Ella tomó mi mano y tirando me alejó del panal. Me sentó sobre un palé. Llevó su dedo índice a sus labios y me mandó callar. Yo notaba como cada vez me faltaba más el aire. Me estaba desencajando. Entonces, con mis ojos desorbitados, vi como Narval llevó su mano derecha y posó sus dedos índice y corazón sobre el tatuaje de su muñeca izquierda. A continuación posó sobre mi frente la palma de la mano izquierda. Noté como un hormigueo invadía mi cuerpo desde la cabeza. El pulso comenzó a ralentizarse. Mis pulmones se expandieron llenándose de aire fresco. Estaba perplejo, ¿Cómo lo había hecho?

Supongo que intuyó mi confusión. Volvimos a cruzar nuestras miradas y una nueva sonrisa apareció en su rostro.

- No me llaman Narval sólo por las leyendas de mi abuelo. Desciendo por parte de mi madre de los inuit. Mi abuelo fue un gran angakok en Alaska. Desde pequeña él supo que había heredado sus poderes.

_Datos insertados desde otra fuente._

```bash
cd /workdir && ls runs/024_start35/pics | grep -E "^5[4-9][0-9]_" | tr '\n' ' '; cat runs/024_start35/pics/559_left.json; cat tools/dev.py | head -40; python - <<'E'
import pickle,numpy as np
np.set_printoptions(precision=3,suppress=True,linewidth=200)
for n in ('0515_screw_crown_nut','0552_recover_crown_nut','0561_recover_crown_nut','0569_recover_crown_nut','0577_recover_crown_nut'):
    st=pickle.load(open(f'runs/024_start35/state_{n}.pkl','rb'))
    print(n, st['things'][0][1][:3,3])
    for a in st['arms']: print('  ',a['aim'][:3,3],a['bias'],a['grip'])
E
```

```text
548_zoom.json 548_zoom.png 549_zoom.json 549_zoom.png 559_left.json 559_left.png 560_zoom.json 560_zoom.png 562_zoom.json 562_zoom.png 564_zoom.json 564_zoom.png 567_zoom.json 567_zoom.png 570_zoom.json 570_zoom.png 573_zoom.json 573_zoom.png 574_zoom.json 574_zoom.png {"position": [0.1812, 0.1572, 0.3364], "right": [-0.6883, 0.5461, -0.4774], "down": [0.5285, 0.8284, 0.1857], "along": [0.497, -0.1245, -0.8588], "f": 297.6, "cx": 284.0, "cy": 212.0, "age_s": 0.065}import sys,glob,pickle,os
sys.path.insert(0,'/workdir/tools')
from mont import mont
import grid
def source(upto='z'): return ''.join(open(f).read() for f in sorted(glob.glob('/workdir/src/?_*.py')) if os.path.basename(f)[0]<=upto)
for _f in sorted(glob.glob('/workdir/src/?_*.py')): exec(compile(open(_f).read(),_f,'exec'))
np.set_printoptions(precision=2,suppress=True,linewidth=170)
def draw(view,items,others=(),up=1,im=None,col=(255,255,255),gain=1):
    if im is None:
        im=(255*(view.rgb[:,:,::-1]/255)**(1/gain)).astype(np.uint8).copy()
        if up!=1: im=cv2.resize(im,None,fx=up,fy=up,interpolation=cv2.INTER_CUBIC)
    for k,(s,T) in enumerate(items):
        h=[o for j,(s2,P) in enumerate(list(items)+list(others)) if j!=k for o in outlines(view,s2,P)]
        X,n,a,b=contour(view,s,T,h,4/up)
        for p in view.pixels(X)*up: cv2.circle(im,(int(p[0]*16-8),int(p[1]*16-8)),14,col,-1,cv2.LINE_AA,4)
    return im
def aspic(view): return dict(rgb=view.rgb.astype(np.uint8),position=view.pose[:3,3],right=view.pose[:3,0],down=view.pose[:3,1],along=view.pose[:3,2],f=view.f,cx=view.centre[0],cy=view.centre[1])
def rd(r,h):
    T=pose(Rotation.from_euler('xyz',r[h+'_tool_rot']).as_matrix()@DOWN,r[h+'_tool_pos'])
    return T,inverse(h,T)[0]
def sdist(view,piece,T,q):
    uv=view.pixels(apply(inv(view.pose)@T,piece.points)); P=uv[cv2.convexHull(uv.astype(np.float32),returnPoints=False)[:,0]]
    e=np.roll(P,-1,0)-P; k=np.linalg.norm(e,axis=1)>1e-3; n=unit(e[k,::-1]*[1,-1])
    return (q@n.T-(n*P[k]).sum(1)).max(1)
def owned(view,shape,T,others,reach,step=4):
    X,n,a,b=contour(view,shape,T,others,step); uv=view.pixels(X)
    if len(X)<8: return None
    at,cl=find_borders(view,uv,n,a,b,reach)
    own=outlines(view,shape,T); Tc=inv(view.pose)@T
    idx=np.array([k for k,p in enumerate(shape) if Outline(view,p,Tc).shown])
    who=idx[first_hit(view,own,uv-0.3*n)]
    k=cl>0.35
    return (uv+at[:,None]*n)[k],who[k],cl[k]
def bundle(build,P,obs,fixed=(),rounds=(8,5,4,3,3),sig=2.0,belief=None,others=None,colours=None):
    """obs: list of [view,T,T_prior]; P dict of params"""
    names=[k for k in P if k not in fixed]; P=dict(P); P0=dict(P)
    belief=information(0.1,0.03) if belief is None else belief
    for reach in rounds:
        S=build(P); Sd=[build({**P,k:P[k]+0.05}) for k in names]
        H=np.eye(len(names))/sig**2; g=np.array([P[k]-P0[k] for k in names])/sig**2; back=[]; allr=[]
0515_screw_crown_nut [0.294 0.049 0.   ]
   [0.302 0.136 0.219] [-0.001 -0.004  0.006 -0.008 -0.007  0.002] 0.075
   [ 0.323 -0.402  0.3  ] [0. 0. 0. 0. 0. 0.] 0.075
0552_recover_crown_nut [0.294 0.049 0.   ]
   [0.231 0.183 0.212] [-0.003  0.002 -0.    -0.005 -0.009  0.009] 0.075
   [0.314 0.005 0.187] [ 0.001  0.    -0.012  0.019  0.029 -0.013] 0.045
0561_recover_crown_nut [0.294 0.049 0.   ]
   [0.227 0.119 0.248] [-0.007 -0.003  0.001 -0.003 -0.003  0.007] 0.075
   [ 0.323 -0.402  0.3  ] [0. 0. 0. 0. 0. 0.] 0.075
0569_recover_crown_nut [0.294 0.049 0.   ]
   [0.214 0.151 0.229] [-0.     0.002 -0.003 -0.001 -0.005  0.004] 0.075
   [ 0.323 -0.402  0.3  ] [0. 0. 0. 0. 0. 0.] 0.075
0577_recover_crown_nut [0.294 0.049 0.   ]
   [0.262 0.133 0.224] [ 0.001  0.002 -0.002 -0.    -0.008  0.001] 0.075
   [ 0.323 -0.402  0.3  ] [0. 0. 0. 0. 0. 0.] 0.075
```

- ¿Qué es un angakok? —aún estaba confuso.

- Es, para que me entiendas, un chaman. Las mujeres inuit con dichos atributos nos llaman muktuk. Tengo la capacidad de curar ciertos sufrimientos humanos como la intoxicación. En la tradición esquimal se dice que el narval curaba los envenenamientos, de ahí el nombre que me otorgó el abuelo.

- Un placer haberte conocido muktuk y una magia que estuvieras a mi lado. — Tomé su mano, la acerqué a mis labios y besé su tatuaje.

Aquellos ojos rasgados, de pestañas espesas y campos de trigo verde y oro destilaron un brillo fulgente. Su tímida sonrisa estalló en una carcajada mientras su larga cabellera se balanceaba. Humedeció sus labios y sus palabras fueron un sereno ensayo.

- Querido Marcos creo que esto puede ser el inicio de una auténtica amistad. Aún no se sabe que océanos surcaremos. Tal vez cuando llegue el invierno con Qanik (nieve) percibiremos que melodía tararean nuestros corazones.